Гебль устроилась на сиденье так, чтобы с ее места можно было смотреть в окно – это было ее единственным развлечением. Малыш Ком свернулся клубочком и сладко спал у нее за пазухой: ему тоже было тепло и уютно. За окном проносились сугробы и торчащие из них черные ели, такие огромные, что их верхушки скрывались высоко в небе. Вскоре Полине стало казаться, что они сливаются в сплошную черно-белую стену – ее глаза закрывались, и она постепенно начинала проваливаться в сон. Но крепко заснуть ей не удавалось: перед глазами появлялось заплаканное лицо дочери, и женщина, содрогнувшись и едва не вскрикнув, просыпалась. Маленькая девочка, вцепившаяся в ее шаль своими крошечными ручками и не желавшая отпускать ее, казалась такой реальной, что Полине порой даже слышался ее крик. И снова она смотрела в окно на неприступную стену леса, мимо которого ехал экипаж, и на медленно темнеющее небо над дорогой. Смотрела, боясь закрыть глаза и снова заснуть, снова вернуться мыслями в недавнее прошлое, когда она уезжала из Москвы, оставляя там их с Жаном рыдающего ребенка и его равнодушную ко всему старую мать.
Все это теперь было позади – вместе с долгими безуспешными попытками увидеться с Жаном в Петропавловской крепости, с плаванием в хлипкой лодочке среди льдин через Неву, с клятвенными обещаниями поехать следом за любимым и найти его в Сибири после того, как он попытался повеситься в своей камере и ей, наконец, позволили несколько минут поговорить с ним… Порой Полине казалось, что все это было целую вечность назад, порой – что только вчера. Она успокаивала себя лишь тем, что все это теперь осталось позади, что она сделала главное – добилась разрешения выехать вслед за ссыльными. Хотя вскоре после ее отъезда стало ясно, что все самое важное еще только начинается: впереди ее ждала длинная и запутанная дорога через сибирские леса, жестокие морозы и новая борьба с чиновниками за право следовать своим путем в каждом попадающемся ей навстречу городе. Больше мадемуазель Гебль не строила иллюзий: теперь она точно знала, что все останется позади лишь после того, как она прибудет в Читу.

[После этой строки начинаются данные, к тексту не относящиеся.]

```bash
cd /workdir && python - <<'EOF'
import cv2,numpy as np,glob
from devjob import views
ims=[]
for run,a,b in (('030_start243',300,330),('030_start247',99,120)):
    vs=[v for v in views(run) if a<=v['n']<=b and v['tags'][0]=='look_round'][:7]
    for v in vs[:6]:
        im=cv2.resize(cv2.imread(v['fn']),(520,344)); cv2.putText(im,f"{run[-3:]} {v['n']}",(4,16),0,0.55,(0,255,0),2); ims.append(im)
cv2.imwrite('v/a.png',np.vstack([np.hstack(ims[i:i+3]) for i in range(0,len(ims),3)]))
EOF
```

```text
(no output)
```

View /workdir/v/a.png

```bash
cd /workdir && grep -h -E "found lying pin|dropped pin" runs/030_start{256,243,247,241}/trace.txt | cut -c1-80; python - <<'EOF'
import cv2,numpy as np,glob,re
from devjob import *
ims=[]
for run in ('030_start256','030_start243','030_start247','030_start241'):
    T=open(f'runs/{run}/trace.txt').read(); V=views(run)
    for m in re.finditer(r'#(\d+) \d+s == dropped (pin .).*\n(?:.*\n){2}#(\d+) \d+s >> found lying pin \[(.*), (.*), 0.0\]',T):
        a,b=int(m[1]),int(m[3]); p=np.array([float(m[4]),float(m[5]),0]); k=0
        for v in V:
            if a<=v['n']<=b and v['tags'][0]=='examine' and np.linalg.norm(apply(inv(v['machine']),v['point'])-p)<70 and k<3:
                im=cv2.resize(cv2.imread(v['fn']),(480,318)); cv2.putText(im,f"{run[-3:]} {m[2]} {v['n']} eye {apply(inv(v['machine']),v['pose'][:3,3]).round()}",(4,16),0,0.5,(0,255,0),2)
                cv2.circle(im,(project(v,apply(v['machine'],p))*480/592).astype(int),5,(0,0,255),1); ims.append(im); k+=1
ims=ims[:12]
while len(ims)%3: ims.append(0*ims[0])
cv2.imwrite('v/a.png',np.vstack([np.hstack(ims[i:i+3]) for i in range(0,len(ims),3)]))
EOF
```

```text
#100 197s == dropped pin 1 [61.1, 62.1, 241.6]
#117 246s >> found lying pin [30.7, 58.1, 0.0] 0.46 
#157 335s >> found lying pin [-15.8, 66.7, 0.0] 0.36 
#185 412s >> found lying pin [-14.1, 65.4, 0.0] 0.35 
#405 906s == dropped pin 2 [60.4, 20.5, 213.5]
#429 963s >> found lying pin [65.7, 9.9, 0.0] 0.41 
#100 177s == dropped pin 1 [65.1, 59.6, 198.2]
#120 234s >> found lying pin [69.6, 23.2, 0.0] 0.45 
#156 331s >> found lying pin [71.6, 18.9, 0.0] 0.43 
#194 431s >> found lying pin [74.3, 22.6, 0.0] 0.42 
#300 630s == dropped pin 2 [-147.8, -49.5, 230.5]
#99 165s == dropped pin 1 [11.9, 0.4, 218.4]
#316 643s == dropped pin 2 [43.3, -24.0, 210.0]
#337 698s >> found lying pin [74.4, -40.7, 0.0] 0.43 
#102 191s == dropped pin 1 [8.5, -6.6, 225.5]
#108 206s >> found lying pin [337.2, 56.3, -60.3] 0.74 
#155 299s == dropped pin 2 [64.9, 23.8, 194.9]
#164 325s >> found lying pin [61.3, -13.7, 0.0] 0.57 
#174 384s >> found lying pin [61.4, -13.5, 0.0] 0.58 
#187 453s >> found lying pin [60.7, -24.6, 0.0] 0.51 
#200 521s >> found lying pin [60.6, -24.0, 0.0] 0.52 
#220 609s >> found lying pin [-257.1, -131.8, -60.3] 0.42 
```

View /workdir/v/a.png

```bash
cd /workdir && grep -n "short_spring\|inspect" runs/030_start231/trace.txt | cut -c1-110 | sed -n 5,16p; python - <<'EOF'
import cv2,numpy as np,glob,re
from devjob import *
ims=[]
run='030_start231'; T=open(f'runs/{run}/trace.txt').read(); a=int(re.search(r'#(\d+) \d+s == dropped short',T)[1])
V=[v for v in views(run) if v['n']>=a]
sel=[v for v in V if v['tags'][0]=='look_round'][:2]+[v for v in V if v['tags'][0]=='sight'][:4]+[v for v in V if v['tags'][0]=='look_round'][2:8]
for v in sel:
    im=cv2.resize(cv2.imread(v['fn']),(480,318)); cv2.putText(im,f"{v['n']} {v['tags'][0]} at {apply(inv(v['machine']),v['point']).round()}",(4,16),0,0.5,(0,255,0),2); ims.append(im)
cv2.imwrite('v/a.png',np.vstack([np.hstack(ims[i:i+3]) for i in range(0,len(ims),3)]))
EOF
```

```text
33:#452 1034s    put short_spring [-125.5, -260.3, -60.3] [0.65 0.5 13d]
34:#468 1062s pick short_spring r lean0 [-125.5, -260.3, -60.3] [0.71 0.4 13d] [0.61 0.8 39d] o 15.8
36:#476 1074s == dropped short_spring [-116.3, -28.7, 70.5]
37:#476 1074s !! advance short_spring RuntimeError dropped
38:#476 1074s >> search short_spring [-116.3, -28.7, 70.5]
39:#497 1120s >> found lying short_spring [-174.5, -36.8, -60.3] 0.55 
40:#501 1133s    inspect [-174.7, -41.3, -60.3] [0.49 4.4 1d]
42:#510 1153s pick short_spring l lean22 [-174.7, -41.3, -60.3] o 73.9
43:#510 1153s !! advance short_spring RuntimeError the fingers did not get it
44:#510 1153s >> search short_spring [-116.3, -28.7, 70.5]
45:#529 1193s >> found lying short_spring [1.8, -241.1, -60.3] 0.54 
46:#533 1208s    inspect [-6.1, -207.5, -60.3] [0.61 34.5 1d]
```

Скорости, с которой Полина теперь неслась вслед за своим любимым, она тоже была обязана двум пожилым теткам Жана. Экипаж, купленный ею в Москве, оказался совсем не подходящим для езды по заваленным снегом дорогам, и о том, как им приходилось добираться до Казани, молодая женщина до сих пор вспоминала с ужасом. Повозка глубоко проваливалась в снег, застревала в нем даже на ровной и хорошо утоптанной дороге, а наехав на кочку или яму, так и норовила завалиться набок. Продвигалась Полина со слугами тогда крайне медленно и ужасно боялась, что в один прекрасный день им всем придется ночевать среди леса, потому что они не успеют добраться до какого-нибудь жилья. Но, к ее огромной радости, новые казанские знакомые помогли ей продать тяжелый и неудобный экипаж и выбрать вместо него более приспособленную для дальних зимних поездок повозку. Они вообще сделали для нее очень много, и после знакомства с ними почти отчаявшаяся Полина снова поверила в свои силы. Сомнения в том, что она доедет до Читы, вновь увидит Жана и сумеет прожить там всю оставшуюся жизнь, если не исчезли полностью, то, по крайней мере, отодвинулись куда-то в глубину ее души. Теперь она ехала вперед с надеждой на что-то хорошее – точно так же, как три года назад ехала в Россию из Франции на небольшом корабле. Тогда позади нее тоже была оставленная навсегда старая жизнь, а впереди – неизвестная новая. И неизвестность не только не пугала, но даже обладала какой-то странной притягательностью.